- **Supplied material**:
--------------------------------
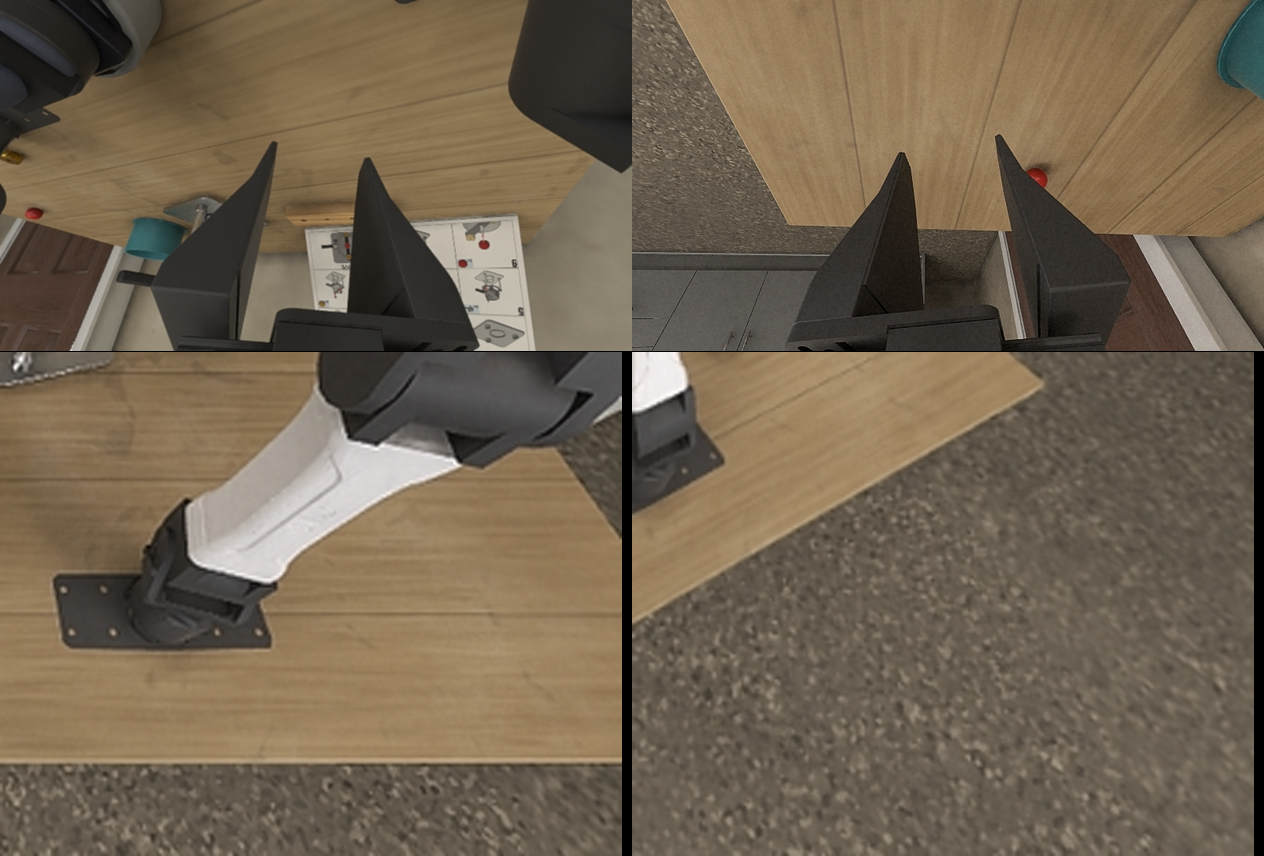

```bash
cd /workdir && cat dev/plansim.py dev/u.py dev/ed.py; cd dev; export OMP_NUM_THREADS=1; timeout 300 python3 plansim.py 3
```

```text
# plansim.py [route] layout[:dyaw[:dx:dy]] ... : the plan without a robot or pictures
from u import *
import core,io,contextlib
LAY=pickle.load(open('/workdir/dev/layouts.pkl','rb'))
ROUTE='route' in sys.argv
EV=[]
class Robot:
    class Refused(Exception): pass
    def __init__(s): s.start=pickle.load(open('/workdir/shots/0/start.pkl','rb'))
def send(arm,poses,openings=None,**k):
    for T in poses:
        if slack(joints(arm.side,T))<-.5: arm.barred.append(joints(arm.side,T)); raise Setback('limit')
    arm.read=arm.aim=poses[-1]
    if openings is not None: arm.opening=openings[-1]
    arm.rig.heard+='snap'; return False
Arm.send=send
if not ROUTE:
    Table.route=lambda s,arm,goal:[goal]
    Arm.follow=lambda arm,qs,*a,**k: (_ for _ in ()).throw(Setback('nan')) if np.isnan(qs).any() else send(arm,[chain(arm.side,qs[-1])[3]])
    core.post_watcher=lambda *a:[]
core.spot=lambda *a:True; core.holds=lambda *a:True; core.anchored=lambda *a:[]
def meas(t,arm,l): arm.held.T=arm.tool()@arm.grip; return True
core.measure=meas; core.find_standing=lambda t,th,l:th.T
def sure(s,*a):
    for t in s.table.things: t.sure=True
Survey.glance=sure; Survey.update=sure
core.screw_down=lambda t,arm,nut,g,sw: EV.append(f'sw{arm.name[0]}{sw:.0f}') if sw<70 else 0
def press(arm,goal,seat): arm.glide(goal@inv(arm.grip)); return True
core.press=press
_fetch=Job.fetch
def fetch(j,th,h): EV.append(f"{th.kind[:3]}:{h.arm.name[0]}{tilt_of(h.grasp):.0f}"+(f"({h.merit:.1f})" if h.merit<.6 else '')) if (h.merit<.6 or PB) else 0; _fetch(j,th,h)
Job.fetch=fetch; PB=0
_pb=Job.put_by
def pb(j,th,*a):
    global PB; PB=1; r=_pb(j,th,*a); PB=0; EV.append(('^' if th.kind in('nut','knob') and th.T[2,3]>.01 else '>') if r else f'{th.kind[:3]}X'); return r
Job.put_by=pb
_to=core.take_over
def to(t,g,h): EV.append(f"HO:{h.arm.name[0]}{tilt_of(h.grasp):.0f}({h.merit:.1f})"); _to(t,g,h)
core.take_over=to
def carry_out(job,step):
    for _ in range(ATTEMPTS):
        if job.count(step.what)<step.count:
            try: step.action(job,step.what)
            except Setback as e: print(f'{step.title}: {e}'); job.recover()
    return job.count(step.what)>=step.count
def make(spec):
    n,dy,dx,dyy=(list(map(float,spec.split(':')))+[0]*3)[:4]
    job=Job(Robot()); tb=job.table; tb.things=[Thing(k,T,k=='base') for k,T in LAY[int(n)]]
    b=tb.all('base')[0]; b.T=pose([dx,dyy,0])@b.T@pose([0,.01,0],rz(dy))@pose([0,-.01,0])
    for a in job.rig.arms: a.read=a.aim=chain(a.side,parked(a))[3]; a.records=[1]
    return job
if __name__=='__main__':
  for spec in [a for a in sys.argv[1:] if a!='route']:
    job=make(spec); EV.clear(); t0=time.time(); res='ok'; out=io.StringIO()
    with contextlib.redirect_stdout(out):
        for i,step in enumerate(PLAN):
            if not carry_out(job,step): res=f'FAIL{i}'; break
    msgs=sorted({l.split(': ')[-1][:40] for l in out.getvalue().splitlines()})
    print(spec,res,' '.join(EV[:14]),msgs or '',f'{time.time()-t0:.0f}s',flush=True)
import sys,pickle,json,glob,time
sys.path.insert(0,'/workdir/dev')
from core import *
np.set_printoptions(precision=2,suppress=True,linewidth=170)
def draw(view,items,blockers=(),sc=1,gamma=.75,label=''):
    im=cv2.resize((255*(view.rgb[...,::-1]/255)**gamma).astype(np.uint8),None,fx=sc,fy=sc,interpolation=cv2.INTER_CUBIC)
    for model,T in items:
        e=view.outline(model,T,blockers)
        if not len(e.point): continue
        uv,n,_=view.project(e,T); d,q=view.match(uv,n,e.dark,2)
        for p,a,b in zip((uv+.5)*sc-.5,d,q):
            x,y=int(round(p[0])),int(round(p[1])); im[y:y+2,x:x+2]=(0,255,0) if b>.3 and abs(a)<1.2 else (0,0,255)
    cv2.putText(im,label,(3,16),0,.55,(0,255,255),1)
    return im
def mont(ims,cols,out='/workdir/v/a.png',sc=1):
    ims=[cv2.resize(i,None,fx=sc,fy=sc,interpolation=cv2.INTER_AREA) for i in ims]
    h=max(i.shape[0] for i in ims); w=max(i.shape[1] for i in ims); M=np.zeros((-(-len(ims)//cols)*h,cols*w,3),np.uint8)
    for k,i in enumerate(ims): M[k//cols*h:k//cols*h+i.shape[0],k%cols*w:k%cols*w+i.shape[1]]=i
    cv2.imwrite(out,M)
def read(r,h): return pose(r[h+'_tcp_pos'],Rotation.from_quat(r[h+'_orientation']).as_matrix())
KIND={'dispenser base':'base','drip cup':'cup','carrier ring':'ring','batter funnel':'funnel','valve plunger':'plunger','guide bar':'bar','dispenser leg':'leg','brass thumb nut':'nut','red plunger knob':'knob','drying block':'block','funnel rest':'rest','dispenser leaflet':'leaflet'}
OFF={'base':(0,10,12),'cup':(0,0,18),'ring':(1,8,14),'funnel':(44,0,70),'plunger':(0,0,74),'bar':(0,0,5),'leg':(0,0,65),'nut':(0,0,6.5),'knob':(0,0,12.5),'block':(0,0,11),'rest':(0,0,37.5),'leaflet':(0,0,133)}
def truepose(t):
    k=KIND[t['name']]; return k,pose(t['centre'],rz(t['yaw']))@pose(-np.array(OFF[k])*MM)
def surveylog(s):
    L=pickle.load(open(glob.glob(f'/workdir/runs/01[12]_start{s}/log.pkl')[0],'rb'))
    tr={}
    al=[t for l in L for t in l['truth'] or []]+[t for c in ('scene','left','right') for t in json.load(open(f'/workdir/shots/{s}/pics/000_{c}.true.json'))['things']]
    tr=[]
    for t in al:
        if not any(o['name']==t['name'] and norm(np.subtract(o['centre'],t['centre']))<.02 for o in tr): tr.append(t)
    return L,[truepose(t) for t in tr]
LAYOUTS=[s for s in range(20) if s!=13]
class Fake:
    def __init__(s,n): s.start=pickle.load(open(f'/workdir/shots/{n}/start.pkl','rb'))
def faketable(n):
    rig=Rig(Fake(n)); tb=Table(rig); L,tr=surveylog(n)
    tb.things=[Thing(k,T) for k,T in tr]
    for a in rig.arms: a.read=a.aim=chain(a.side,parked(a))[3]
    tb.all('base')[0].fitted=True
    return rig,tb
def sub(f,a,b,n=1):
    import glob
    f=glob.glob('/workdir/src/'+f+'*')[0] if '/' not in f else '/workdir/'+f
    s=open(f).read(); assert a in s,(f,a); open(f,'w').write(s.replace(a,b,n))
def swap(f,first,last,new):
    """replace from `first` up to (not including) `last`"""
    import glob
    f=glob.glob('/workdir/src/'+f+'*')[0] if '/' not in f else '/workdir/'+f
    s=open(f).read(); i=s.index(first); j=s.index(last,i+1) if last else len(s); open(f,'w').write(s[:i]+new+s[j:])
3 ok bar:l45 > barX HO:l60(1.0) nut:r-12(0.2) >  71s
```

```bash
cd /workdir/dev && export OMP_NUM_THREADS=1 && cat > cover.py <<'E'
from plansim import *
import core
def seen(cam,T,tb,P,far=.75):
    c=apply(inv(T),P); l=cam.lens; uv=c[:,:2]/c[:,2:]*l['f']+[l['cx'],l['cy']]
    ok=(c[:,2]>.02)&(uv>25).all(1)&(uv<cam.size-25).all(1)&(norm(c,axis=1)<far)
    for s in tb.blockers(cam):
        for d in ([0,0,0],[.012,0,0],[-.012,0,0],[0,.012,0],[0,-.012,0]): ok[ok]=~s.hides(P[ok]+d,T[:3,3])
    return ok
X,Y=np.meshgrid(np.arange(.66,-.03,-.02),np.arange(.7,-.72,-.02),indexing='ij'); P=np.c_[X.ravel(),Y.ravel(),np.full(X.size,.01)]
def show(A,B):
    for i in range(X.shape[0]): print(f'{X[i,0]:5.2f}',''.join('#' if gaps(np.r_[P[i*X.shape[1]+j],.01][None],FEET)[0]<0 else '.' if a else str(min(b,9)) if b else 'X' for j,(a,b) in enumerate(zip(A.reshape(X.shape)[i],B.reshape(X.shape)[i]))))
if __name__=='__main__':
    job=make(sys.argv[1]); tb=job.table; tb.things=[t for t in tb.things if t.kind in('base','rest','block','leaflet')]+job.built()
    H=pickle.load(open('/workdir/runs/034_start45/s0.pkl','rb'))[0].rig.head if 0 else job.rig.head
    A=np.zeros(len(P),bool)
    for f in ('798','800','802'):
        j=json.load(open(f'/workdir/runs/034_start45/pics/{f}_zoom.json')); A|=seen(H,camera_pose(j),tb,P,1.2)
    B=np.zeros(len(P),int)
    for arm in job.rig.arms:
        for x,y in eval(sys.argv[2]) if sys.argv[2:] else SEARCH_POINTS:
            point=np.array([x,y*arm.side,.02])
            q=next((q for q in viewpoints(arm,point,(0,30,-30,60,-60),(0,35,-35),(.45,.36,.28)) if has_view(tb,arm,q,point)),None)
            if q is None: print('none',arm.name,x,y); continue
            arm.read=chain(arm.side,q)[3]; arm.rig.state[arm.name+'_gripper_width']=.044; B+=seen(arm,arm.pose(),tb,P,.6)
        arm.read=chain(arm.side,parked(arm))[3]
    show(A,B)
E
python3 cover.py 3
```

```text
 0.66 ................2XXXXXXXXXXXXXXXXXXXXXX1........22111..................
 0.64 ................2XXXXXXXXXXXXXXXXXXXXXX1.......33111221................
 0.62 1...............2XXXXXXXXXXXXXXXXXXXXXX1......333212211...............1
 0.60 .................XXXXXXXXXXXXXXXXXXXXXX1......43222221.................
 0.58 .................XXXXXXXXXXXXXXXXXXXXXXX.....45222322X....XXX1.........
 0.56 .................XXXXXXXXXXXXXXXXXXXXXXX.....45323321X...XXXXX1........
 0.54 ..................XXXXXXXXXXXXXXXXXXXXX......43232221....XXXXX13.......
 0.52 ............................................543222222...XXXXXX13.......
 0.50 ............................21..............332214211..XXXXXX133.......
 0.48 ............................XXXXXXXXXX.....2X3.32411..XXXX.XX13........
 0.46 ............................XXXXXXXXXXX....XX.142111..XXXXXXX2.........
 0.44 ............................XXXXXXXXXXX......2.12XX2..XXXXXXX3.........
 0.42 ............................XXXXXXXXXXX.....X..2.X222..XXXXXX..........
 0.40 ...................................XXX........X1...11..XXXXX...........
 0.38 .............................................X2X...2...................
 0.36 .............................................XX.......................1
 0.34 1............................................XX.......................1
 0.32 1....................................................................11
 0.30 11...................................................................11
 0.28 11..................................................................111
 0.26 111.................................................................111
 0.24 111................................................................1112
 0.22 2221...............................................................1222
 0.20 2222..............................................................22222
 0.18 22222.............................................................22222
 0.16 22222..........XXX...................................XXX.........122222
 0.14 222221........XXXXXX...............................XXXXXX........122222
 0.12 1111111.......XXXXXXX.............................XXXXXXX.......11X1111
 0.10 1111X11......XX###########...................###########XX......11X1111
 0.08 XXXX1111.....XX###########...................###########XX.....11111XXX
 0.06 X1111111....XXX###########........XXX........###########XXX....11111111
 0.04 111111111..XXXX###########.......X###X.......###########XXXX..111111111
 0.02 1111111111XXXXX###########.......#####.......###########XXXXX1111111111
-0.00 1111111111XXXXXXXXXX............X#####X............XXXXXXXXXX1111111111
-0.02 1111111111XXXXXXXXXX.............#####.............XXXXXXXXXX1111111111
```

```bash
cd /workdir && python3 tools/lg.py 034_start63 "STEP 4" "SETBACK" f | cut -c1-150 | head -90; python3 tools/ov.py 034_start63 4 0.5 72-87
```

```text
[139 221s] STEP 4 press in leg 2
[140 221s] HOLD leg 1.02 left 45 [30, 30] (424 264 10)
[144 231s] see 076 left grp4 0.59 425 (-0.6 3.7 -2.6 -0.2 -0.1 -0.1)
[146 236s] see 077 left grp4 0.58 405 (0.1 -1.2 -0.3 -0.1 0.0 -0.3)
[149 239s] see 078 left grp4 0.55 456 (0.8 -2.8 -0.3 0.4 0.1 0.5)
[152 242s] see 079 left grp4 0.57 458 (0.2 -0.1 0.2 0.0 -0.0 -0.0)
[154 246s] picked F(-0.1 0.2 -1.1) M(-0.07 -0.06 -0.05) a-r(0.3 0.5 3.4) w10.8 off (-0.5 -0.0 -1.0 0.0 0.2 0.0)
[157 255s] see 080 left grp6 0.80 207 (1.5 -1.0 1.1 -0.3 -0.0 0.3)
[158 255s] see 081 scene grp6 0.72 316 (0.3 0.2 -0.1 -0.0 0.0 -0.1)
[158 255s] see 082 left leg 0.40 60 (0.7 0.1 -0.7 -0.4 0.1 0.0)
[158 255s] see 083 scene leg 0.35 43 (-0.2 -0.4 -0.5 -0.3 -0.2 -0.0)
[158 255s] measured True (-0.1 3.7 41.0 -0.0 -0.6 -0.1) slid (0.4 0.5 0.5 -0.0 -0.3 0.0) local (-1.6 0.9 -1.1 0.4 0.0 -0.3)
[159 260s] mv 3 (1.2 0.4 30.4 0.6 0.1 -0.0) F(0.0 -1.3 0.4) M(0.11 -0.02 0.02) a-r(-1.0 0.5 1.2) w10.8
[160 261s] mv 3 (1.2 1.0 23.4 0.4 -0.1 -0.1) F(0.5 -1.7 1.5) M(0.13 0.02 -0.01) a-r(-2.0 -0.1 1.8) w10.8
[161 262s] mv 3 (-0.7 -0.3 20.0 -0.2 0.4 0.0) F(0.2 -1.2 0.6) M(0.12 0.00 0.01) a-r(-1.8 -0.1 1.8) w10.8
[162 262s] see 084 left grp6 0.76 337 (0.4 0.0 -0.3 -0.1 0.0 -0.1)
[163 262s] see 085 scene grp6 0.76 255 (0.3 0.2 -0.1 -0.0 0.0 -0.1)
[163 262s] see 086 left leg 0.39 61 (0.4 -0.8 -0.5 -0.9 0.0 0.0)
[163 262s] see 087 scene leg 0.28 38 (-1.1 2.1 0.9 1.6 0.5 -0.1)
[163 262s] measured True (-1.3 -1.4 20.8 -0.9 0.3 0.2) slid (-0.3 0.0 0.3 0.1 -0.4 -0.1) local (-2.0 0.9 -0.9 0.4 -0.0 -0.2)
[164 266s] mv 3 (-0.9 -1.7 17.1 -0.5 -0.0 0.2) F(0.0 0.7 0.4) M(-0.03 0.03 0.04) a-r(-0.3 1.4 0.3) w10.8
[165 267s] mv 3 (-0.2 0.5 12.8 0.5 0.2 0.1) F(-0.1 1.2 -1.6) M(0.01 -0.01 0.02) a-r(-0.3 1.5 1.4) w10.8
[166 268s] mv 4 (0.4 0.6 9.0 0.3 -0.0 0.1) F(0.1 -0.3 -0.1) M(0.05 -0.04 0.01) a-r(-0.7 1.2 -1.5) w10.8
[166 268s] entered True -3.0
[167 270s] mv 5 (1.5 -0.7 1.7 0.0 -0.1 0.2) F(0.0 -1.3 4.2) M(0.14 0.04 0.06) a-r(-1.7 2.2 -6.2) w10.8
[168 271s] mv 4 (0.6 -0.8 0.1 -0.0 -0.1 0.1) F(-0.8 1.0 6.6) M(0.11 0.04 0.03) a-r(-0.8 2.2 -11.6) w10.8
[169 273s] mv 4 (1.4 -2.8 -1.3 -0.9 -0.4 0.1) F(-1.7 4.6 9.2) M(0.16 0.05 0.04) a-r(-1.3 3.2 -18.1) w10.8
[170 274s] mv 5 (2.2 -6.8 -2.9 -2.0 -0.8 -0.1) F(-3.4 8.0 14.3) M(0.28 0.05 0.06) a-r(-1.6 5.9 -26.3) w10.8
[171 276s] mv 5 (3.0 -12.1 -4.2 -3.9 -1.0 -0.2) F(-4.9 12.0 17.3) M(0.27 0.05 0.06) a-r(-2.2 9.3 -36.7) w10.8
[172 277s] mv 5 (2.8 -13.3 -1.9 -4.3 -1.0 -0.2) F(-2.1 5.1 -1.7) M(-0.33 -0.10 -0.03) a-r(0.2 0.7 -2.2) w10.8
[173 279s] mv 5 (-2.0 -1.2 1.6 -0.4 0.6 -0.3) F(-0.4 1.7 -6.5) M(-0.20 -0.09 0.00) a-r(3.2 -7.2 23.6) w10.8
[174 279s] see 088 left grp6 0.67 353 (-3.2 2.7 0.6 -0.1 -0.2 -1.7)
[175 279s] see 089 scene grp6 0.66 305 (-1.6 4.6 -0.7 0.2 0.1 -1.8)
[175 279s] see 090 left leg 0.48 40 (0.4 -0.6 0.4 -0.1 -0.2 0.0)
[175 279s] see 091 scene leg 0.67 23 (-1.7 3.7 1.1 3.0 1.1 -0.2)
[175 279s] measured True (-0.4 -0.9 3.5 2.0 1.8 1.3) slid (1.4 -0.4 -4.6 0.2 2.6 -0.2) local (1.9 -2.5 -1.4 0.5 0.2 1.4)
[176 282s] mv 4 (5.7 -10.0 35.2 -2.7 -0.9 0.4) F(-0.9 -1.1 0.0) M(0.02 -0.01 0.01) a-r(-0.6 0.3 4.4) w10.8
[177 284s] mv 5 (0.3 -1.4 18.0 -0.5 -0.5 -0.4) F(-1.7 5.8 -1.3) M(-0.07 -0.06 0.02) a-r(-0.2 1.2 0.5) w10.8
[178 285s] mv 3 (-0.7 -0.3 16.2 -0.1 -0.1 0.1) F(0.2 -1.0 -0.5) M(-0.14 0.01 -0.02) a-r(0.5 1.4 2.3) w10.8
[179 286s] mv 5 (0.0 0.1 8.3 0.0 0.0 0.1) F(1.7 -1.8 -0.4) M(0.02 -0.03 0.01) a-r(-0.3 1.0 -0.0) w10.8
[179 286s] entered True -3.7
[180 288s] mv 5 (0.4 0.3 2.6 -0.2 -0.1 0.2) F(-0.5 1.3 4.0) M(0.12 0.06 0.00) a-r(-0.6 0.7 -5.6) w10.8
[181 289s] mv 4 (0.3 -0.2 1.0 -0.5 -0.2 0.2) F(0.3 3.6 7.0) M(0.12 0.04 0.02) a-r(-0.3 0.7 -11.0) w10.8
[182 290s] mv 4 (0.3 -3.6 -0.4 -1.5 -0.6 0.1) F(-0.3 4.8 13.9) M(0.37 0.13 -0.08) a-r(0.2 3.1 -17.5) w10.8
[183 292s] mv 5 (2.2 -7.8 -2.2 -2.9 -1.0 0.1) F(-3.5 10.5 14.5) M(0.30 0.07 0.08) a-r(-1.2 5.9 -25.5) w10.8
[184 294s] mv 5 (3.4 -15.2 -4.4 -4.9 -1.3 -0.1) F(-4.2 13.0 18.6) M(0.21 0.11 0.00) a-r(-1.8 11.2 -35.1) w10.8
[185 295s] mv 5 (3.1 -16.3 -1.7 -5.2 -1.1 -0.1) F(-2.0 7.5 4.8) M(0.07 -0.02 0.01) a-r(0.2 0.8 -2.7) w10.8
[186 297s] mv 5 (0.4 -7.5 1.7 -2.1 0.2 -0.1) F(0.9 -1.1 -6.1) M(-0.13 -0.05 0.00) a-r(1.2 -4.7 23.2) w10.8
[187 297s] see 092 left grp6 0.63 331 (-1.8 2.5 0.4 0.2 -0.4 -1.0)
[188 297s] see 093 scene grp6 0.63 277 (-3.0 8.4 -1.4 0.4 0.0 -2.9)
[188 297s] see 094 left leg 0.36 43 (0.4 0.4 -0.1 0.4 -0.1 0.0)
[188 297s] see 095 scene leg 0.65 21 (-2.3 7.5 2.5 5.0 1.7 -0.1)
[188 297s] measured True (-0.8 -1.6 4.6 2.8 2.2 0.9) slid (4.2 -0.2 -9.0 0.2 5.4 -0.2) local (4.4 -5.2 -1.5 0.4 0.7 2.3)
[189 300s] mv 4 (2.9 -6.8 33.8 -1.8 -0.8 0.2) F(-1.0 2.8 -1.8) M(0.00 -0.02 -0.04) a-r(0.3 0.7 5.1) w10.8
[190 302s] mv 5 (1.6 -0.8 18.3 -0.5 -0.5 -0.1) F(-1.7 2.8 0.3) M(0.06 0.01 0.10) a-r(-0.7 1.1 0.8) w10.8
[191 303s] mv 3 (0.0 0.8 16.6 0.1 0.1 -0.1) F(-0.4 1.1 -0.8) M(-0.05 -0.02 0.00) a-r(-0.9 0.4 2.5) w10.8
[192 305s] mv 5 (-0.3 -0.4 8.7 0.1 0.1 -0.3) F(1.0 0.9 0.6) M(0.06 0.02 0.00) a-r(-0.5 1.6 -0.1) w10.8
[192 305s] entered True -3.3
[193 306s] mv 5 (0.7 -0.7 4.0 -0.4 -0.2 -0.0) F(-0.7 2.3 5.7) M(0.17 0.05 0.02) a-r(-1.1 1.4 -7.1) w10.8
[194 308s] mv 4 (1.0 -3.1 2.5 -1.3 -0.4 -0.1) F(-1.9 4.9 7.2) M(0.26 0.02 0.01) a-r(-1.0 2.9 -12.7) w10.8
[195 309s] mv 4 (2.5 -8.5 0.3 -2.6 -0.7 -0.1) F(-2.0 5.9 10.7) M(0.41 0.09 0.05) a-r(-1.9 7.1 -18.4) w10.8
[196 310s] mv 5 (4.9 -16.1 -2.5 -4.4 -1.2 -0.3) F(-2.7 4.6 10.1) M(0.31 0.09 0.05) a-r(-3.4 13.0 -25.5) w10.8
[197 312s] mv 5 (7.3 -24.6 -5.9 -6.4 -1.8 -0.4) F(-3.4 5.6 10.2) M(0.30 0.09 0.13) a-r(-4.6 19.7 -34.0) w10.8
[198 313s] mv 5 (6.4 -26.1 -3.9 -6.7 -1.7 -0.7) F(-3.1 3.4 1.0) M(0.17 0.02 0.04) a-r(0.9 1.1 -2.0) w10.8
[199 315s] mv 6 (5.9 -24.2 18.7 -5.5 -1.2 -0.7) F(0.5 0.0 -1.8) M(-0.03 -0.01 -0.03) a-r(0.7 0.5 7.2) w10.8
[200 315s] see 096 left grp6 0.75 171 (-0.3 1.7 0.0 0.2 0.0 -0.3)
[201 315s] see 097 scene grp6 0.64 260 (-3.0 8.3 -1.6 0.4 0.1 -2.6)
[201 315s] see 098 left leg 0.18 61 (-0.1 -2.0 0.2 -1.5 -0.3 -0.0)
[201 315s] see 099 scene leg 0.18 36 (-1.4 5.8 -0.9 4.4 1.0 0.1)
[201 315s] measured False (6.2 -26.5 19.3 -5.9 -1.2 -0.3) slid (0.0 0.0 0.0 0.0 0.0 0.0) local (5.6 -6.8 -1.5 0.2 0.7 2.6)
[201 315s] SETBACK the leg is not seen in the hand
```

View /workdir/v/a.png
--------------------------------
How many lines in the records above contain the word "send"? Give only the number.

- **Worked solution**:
3